Menteri Koordinator Pemberdayaan Masyarakat (Menko PM), Muhaimin Iskandar atau Cak Imin, mengungkapkan beberapa faktor penyebab kerawanan bangunan pesantren.
“Biasanya yang paling rawan itu karena usia (gedung), karena tambal sulamnya, atau karena tidak memiliki standar bangunan,” kata Cak Imin, Jumat (10/10/2025).
Satgas ini melibatkan berbagai pihak, termasuk Kemenko PM, Kementerian Pekerjaan Umum, Kementerian Agama, hingga pemerintah daerah.
“Karena ini kapasitas teknik, kemampuan teknik, maka yang paling terdepan adalah bidang pekerjaan umum,” ujarnya.
Cak Imin berharap semua pihak dapat membantu kerja satgas agar proses audit dan rehabilitasi berjalan cepat dan tepat sasaran.
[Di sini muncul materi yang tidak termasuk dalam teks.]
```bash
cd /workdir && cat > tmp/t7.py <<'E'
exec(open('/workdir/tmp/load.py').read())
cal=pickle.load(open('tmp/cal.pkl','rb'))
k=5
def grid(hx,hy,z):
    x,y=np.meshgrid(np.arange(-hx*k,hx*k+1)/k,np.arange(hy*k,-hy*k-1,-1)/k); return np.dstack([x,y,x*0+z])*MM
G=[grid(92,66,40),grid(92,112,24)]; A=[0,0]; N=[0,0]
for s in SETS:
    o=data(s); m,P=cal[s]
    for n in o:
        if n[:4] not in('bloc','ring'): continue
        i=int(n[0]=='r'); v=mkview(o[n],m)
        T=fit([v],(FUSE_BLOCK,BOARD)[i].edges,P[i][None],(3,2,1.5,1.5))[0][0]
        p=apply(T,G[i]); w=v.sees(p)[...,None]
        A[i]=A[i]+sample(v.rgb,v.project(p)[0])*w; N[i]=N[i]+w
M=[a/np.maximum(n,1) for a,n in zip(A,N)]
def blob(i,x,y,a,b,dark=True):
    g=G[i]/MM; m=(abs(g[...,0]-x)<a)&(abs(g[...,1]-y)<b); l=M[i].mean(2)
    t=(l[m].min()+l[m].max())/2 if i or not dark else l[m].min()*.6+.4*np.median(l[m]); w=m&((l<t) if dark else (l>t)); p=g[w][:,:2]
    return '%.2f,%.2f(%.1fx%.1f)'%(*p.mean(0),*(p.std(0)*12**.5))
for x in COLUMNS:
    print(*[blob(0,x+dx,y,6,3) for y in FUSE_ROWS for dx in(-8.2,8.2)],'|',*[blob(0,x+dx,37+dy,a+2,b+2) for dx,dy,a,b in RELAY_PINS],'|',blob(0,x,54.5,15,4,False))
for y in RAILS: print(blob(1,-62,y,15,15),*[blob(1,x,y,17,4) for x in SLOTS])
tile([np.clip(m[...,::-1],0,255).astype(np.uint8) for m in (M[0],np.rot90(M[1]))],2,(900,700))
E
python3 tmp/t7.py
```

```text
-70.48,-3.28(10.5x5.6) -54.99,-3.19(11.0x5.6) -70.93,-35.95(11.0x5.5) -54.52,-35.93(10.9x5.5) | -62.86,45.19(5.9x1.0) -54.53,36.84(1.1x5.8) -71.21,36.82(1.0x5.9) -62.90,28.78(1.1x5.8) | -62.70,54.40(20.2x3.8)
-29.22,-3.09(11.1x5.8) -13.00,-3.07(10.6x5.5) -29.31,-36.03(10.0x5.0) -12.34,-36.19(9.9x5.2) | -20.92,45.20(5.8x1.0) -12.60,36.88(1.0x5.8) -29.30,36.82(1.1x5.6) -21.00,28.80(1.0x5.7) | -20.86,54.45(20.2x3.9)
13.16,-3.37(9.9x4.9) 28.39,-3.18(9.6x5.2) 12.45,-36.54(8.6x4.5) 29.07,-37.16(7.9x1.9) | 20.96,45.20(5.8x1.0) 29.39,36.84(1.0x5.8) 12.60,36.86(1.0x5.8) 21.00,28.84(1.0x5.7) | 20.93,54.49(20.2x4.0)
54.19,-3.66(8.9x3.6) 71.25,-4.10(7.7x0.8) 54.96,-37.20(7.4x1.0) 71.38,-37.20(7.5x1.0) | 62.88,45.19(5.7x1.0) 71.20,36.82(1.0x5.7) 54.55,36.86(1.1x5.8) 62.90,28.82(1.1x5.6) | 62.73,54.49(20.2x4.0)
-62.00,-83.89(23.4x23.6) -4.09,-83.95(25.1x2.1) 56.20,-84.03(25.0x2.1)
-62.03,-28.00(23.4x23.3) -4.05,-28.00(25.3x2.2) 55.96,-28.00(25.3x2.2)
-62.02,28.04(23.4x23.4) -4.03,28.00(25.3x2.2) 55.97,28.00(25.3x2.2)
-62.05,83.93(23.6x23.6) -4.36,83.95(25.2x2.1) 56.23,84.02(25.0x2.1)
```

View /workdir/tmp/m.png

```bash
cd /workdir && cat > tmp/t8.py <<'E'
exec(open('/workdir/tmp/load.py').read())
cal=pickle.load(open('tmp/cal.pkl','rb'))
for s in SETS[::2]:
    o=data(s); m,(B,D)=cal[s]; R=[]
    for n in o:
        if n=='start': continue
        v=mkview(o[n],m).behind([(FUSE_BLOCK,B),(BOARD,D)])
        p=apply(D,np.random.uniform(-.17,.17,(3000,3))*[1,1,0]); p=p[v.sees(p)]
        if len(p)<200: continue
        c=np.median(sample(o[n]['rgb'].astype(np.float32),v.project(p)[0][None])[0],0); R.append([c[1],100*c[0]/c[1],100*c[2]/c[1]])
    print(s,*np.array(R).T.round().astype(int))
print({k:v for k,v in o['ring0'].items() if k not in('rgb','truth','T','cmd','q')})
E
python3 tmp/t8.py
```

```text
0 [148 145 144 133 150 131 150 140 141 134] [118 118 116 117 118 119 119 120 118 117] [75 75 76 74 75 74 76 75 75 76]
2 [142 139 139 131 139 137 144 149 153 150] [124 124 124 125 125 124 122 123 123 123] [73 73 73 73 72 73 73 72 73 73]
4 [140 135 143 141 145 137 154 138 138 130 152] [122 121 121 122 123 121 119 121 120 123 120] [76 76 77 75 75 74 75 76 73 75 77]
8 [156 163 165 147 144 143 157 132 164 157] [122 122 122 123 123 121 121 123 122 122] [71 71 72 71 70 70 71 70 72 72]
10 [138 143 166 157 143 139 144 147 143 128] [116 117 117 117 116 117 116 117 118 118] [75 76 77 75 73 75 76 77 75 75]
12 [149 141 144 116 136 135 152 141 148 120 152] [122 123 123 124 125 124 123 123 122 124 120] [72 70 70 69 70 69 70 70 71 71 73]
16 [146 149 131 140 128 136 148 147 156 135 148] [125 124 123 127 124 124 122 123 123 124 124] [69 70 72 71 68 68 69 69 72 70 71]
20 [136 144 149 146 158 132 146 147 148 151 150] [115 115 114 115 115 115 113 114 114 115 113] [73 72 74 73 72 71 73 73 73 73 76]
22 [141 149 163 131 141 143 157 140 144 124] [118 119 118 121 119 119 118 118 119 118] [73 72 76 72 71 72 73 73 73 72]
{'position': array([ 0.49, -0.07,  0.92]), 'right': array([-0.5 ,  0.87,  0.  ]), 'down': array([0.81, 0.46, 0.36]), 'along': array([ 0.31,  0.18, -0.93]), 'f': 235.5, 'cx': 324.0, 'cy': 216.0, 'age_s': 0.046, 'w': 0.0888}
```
Dengan jumlah pesantren di Indonesia mencapai sekitar 40 ribu, satgas ini memiliki tugas besar.
“Satgas ini terus bergerak untuk mengantisipasi, mendeteksi, dan melakukan jemput bola. Kita turun berdasarkan data yang kita miliki maupun laporan masyarakat,” jelas Cak Imin.